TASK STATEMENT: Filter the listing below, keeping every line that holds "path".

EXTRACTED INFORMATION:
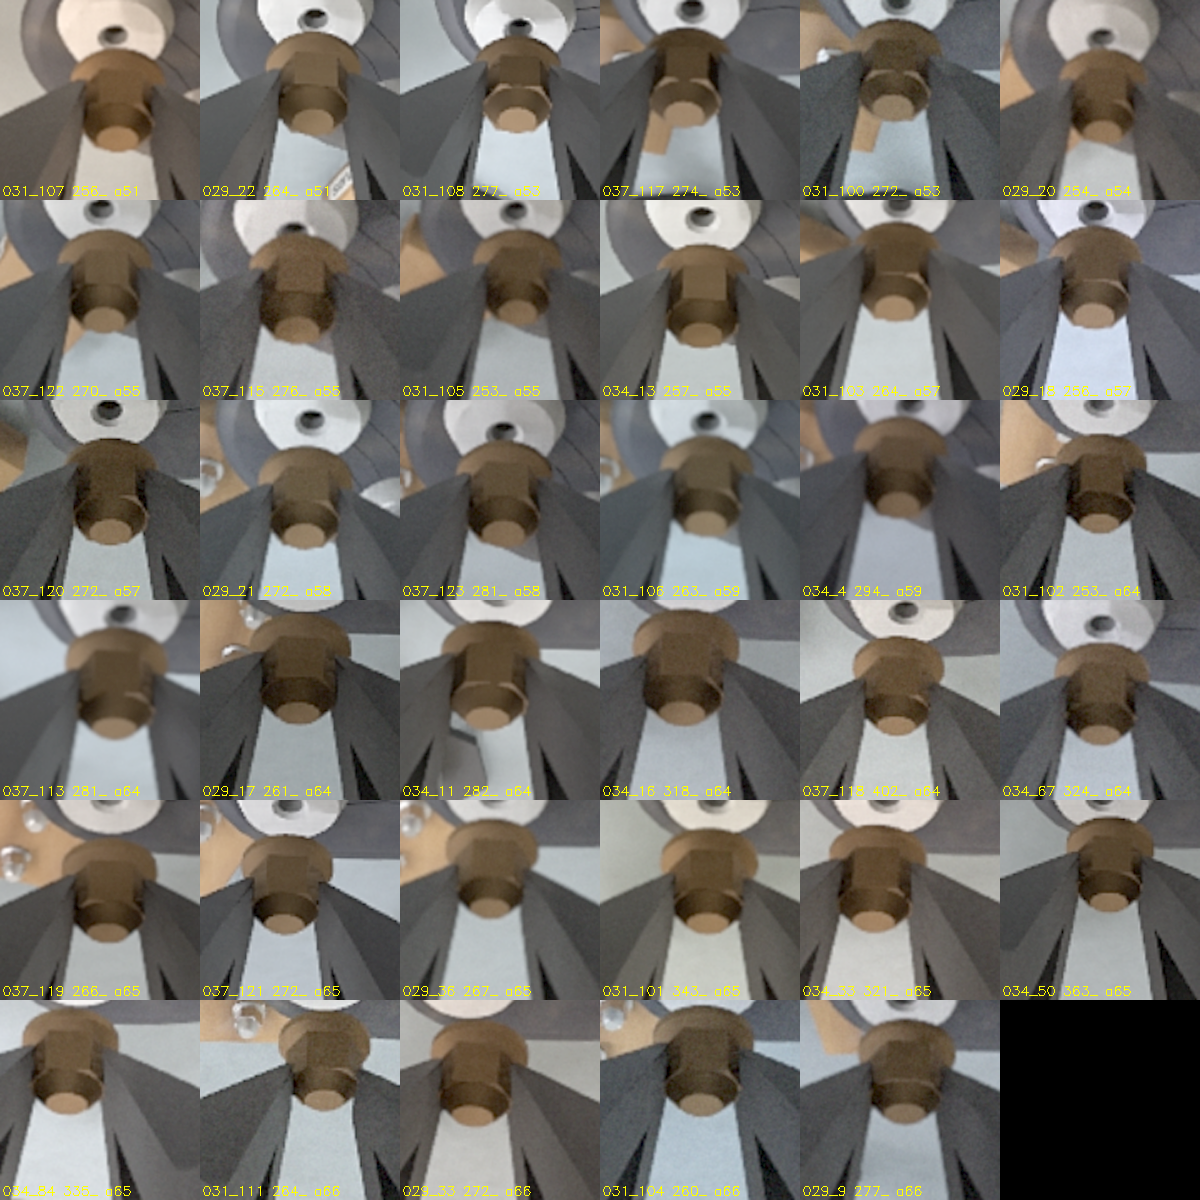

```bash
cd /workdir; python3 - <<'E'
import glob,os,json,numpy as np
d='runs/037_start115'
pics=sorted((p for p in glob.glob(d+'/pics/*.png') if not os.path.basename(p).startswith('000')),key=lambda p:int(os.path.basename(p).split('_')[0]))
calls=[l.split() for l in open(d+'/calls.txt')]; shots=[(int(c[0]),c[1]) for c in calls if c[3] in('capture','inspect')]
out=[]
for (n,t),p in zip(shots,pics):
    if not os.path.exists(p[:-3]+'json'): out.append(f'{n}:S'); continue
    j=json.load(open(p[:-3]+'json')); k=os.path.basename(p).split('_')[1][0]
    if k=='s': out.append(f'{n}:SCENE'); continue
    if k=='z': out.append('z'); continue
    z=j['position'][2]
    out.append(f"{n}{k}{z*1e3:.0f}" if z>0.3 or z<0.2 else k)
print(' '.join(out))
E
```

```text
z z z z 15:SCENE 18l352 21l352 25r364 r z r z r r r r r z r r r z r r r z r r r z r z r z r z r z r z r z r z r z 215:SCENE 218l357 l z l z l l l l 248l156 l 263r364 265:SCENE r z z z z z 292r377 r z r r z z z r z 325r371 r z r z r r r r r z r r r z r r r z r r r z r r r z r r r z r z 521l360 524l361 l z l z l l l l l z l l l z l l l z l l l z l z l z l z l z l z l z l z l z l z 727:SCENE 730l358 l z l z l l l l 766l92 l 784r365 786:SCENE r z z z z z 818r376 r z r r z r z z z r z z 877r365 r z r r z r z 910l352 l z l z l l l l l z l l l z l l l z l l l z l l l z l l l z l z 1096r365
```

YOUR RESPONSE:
pics=sorted((p for p in glob.glob(d+'/pics/*.png') if not os.path.basename(p).startswith('000')),key=lambda p:int(os.path.basename(p).split('_')[0]))
    if not os.path.exists(p[:-3]+'json'): out.append(f'{n}:S'); continue
    j=json.load(open(p[:-3]+'json')); k=os.path.basename(p).split('_')[1][0]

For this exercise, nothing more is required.